No matter what you do, no matter how well-intentioned someone will bitch and complain about it like the world was ending. Need I even bring up Rob Anderson and the recent three-year delay in starting on the bike plan?

Go in the water? I'm staying out of 40 degree cold water filled with dangerous riptides thank you. It's rarely warm enough to wear a swimsuit in the Haight, let alone on the West side of town by the ocean, forget about the water itself.

Making friends sounds nice. It would be great if there was some way to actually do that though. When you're new to a place and don't know anyone it's surprisingly hard to meet new people. Let alone people outside of work or even outside your industry. For someone who doesn't even work in technology all of my meager collection of friends still manage to.

To me the essence of the city is that you love it unreasonably even though you hate so many things about it from the terrible weather and the NIMBY yuppies to the pathetic excuse for public transit. There's just something about it that cuts through everything that should make it intolerable.

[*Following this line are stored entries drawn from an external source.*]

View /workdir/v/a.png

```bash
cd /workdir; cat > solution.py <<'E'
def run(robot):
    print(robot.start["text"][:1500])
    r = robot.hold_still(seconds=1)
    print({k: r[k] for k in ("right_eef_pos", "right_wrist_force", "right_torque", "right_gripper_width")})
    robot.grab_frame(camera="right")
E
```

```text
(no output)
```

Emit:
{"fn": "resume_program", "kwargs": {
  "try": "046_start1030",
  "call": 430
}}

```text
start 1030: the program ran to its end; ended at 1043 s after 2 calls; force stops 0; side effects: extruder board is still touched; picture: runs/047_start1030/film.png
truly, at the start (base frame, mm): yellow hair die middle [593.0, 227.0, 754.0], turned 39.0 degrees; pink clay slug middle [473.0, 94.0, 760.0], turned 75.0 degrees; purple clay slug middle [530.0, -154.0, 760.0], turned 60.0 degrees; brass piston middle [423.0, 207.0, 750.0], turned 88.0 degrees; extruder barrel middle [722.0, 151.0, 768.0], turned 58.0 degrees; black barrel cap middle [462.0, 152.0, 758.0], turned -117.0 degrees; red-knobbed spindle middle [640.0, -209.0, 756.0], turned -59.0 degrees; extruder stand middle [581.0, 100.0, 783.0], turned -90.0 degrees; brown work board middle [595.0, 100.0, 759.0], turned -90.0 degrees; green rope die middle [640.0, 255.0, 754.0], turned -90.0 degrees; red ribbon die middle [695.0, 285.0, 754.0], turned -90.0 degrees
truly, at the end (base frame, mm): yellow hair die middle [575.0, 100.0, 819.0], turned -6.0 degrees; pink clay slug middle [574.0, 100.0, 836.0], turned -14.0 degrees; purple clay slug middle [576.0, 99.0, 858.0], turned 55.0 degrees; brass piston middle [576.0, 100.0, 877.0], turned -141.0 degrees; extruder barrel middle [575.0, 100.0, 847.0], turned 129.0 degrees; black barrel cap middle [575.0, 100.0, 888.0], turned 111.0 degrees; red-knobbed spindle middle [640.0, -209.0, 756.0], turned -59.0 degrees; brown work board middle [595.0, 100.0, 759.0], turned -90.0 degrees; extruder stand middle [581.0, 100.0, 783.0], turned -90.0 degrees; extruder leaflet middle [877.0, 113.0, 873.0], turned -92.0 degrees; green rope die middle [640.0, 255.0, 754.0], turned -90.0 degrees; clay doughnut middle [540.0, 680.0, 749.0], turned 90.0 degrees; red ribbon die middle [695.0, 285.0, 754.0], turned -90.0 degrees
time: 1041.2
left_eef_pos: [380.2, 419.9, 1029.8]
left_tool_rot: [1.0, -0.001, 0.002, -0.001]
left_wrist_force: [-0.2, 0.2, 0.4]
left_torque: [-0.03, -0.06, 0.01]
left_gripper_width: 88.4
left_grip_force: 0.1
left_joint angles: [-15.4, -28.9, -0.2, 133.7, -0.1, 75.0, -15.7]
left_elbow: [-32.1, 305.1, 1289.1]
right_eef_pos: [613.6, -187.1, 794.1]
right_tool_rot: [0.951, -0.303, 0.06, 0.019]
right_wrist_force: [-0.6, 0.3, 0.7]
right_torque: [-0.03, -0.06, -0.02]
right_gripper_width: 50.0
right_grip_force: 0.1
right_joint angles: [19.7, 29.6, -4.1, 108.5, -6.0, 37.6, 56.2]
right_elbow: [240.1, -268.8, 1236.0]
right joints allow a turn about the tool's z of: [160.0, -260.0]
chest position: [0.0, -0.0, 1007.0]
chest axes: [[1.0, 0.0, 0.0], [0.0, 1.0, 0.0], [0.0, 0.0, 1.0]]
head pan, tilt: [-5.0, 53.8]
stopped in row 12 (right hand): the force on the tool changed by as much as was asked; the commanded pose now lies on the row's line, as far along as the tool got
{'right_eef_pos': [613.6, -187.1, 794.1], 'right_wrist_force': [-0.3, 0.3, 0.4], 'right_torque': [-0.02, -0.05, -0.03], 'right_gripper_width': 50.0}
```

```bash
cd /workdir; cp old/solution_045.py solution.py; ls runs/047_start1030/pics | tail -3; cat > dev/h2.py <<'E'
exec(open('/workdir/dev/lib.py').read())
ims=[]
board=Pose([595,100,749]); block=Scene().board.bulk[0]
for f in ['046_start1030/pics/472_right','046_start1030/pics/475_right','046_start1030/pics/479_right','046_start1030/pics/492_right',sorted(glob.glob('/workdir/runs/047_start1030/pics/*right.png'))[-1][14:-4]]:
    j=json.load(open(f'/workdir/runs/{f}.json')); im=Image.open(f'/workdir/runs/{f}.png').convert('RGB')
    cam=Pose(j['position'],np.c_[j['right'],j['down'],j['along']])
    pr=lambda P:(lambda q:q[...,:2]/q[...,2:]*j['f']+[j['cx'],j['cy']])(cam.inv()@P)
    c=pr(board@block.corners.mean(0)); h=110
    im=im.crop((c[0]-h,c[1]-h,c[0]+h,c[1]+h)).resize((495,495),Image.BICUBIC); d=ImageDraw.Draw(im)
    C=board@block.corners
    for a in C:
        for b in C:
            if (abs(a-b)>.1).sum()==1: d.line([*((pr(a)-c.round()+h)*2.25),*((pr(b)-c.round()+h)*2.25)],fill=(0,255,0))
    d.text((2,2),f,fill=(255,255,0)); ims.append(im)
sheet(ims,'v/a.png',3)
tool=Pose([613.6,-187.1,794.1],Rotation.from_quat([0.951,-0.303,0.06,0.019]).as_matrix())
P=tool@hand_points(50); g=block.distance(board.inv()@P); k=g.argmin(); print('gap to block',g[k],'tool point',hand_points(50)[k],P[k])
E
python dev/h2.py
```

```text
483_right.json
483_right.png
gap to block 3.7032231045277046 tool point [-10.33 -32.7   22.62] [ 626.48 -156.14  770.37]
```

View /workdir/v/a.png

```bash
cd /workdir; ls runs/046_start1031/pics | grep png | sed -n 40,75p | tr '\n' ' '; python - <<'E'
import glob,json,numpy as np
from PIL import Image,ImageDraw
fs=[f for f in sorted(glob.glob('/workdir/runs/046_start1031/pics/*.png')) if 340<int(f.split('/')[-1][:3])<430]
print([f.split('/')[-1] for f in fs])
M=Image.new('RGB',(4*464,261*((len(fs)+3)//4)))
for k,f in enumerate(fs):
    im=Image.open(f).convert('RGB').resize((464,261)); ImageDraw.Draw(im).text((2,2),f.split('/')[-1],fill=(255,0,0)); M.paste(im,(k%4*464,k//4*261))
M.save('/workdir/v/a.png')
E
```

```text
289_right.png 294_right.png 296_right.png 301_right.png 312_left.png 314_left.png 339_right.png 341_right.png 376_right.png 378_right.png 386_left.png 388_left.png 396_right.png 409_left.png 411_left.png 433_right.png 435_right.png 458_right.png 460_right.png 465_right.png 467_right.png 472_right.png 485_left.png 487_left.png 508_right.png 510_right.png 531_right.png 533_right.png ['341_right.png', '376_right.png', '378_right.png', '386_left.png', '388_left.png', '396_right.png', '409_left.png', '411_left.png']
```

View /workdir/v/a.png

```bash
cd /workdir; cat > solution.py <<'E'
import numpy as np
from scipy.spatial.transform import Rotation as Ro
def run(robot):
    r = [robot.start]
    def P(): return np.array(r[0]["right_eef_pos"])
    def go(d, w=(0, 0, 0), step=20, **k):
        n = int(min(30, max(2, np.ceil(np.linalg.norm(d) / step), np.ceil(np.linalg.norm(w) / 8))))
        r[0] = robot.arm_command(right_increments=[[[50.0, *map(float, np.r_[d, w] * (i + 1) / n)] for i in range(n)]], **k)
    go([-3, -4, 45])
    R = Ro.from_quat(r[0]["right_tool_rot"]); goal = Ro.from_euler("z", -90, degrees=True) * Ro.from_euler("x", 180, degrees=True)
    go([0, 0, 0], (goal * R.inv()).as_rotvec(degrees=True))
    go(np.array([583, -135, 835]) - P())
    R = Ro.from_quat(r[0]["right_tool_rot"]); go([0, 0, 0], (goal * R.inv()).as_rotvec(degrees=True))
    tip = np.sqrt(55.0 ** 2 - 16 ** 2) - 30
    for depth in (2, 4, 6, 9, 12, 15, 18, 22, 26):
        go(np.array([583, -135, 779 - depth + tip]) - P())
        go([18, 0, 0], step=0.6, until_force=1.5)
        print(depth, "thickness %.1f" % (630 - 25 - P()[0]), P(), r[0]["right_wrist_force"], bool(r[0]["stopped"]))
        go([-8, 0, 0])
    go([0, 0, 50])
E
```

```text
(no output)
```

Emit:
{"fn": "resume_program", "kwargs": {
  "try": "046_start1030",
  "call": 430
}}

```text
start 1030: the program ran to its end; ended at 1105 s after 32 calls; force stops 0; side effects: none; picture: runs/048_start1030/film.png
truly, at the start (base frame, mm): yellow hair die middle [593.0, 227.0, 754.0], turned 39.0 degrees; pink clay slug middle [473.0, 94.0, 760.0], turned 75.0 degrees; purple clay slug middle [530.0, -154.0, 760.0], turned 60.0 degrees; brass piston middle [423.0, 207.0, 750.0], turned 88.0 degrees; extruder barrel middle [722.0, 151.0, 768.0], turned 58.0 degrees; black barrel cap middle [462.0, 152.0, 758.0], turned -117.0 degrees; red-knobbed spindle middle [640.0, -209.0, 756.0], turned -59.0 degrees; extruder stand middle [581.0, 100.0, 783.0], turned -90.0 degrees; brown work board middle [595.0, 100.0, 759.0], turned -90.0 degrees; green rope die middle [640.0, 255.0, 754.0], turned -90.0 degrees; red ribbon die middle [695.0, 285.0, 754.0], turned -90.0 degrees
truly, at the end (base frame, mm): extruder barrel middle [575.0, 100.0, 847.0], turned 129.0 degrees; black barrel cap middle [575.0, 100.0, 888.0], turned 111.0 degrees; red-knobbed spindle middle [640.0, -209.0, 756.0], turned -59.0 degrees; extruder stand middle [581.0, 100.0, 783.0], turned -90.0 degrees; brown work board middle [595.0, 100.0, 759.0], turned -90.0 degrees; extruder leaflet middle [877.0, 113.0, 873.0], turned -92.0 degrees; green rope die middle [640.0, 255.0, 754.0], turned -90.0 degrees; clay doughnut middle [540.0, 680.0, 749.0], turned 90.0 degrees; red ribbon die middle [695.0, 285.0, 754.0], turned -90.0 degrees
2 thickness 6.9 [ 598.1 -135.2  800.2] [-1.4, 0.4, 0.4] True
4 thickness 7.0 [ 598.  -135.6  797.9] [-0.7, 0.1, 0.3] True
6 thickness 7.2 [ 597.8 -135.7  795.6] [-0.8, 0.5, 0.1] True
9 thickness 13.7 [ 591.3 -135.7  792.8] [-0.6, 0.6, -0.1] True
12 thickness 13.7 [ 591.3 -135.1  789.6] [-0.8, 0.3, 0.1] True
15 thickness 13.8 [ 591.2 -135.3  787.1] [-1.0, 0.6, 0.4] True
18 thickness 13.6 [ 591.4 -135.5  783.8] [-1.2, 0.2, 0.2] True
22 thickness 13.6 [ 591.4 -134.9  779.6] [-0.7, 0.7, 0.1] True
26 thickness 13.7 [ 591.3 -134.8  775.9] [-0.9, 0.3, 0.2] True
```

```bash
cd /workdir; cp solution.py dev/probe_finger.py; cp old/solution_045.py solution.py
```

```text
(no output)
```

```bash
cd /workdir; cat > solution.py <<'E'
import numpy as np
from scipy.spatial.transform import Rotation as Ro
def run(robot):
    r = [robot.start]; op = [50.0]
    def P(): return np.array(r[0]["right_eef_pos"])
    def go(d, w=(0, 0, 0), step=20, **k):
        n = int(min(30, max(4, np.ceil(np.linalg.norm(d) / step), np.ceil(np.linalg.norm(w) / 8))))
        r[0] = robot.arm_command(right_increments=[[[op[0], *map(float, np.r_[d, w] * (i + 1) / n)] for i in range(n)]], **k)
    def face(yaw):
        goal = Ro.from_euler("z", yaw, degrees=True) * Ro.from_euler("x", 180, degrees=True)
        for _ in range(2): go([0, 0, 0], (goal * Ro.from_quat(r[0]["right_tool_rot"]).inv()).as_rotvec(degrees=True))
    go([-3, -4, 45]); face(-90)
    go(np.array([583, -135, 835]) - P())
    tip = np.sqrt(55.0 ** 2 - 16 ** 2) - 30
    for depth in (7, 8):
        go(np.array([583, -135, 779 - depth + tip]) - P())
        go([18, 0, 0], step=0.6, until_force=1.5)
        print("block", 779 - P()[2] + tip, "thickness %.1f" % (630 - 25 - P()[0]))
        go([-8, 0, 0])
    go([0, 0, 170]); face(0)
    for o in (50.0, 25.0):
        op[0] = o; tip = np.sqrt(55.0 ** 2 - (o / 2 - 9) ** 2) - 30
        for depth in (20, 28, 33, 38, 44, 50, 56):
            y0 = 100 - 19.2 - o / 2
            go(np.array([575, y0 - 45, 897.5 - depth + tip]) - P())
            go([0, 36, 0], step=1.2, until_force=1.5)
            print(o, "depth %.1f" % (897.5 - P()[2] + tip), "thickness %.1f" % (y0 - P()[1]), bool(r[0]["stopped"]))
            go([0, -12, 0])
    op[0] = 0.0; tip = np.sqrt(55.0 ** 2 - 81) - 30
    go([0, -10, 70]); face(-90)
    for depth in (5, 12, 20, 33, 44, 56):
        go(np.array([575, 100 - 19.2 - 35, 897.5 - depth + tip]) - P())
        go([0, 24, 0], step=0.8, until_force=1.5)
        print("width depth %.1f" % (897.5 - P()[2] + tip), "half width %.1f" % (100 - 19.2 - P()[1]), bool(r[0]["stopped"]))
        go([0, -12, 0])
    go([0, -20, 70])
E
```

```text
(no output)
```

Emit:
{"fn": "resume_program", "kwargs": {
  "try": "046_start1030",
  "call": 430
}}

Belgand, sounds like it's time for you to go away for a while, the bitterness is setting in. I lived in SF for 8 years. It was not just a city I "lived" in, but rather a relationship that had its ups and downs, in which "the city" felt like it abused me, swept me off my feet, and drugged me up and danced with me all night in and out of a foggy haze. That said, it's been 3 years since I've moved on, (SF with all it's glory isn't really the ideal place to raise a family), and I still have the most vivid thoughts of the place daily. And making friends isn't that hard, in fact it's almost the easiest place to make friends since almost everyone is from somewhere else.

Belgand: you have trouble making friends? I'm shocked.